[RFC PATCH 00/11] drm/i915: Expose OA metrics via perf PMU

Ingo Molnar mingo at kernel.org
Wed May 27 09:41:17 PDT 2015


* Peter Zijlstra <peterz at infradead.org> wrote:

> > As it is currently the kernel doesn't need to know anything about the 
> > semantics of individual counters being selected, so it's currently convenient 
> > that we can aim to maintain all the counter meta data we have in userspace 
> > according to the changing needs of tools or drivers (e.g. names, descriptions, 
> > units, max values, normalization equations), de-coupled from the kernel, 
> > instead of splitting it between the kernel and userspace.
> 
> And that fully violates the design premise of perf. The kernel should be in 
> control of resources, not userspace.
> 
> If we'd have put userspace in charge, we could now not profile the same task by 
> two (or more) different observers. But with kernel side counter management that 
> is no problem at all.

Beyond that there are a couple of other advantages of managing performance metrics 
via the kernel:

2)

Per task/workload/user separation of events, for example you can do:

	perf record make bzImage
        perf stat make bzImage

These will only profile/count in the child task hierarchy spawned by the shell. 
Multiple such sessions can be started and the perf sampling/counting of the 
separate workloads is independent of each other.

3)

Finegrained security model: you can chose which events to expose to what privilege 
levels.

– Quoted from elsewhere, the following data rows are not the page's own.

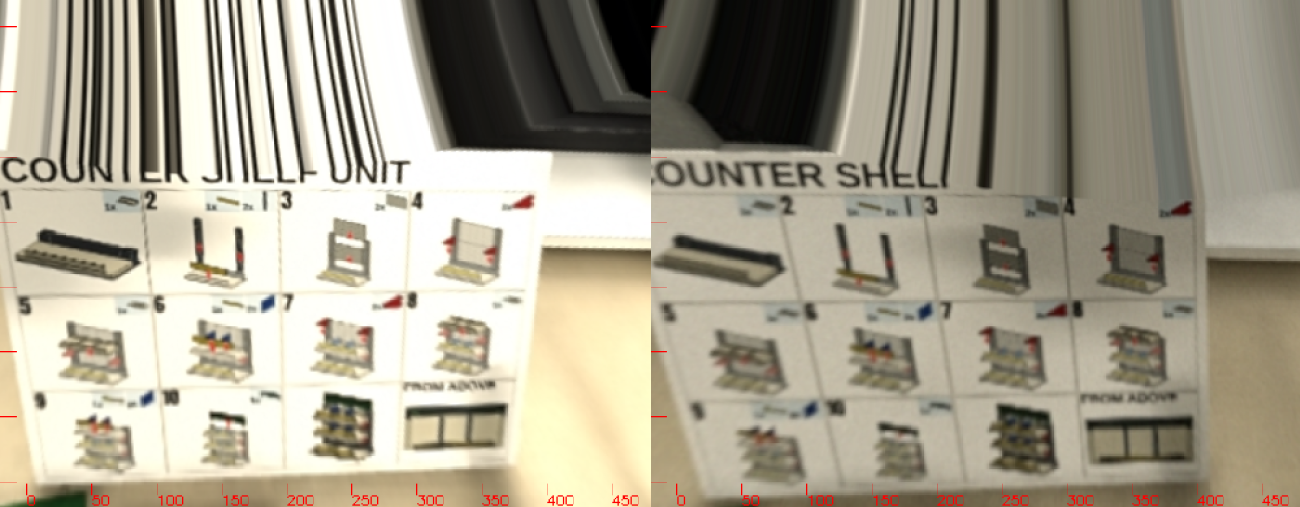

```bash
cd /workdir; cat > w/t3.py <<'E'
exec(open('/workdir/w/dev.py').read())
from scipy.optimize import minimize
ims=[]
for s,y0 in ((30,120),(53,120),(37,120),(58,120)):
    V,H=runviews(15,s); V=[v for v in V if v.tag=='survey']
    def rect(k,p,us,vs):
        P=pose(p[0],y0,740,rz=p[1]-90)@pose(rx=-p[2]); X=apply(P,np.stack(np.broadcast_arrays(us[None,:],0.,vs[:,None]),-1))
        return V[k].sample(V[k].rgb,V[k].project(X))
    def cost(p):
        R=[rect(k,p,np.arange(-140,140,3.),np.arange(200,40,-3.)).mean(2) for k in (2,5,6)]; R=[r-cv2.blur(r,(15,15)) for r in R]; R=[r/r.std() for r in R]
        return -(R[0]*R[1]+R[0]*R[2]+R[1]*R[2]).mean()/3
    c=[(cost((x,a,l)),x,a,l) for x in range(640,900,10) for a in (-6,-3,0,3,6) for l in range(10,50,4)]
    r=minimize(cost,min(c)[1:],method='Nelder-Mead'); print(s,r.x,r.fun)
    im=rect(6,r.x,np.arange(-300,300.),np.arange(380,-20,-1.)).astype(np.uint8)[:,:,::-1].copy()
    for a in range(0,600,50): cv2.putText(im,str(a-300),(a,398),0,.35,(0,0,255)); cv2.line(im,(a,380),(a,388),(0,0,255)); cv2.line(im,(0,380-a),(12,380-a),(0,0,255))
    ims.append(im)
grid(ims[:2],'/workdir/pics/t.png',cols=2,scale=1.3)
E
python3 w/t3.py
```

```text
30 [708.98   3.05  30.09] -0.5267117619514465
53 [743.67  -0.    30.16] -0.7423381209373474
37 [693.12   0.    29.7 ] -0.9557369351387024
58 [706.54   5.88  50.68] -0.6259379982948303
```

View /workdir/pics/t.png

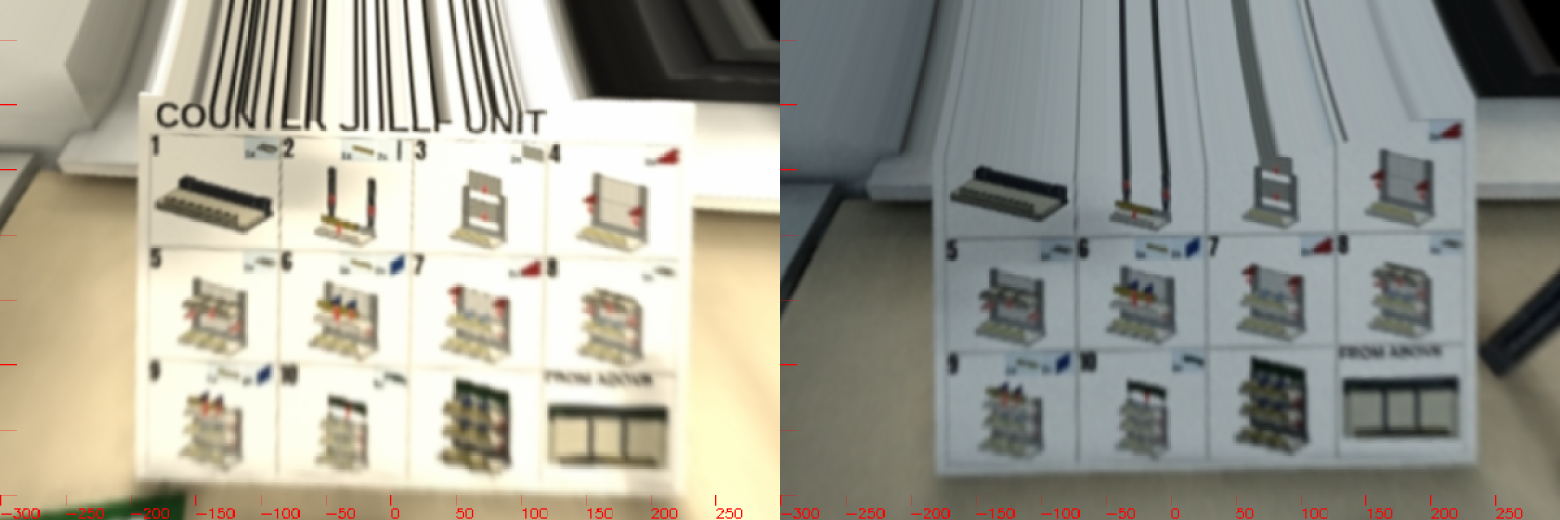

You can also work around hardware bugs without complicating tooling.

4)

Seemless integration of the various PMU and other event metrics with each other: 
you can start a CPU PMU event, a trace event, a software event and an uncore 
event, which all output into the same coherent, ordered ring-buffer, timestamped 
and correlated consistently, etc.

5)

The unified event model on the kernel side also brings with itself 100 KLOC of 
rich, unified tooling in tools/perf/, which tries to keep it all together and 
functional.

================

The cost of all that is having to implement kernel support for it, but once that 
initial hurdle is taken, it's well worth it! A PMU driver can be as simple as 
offering only a single system-wide counter.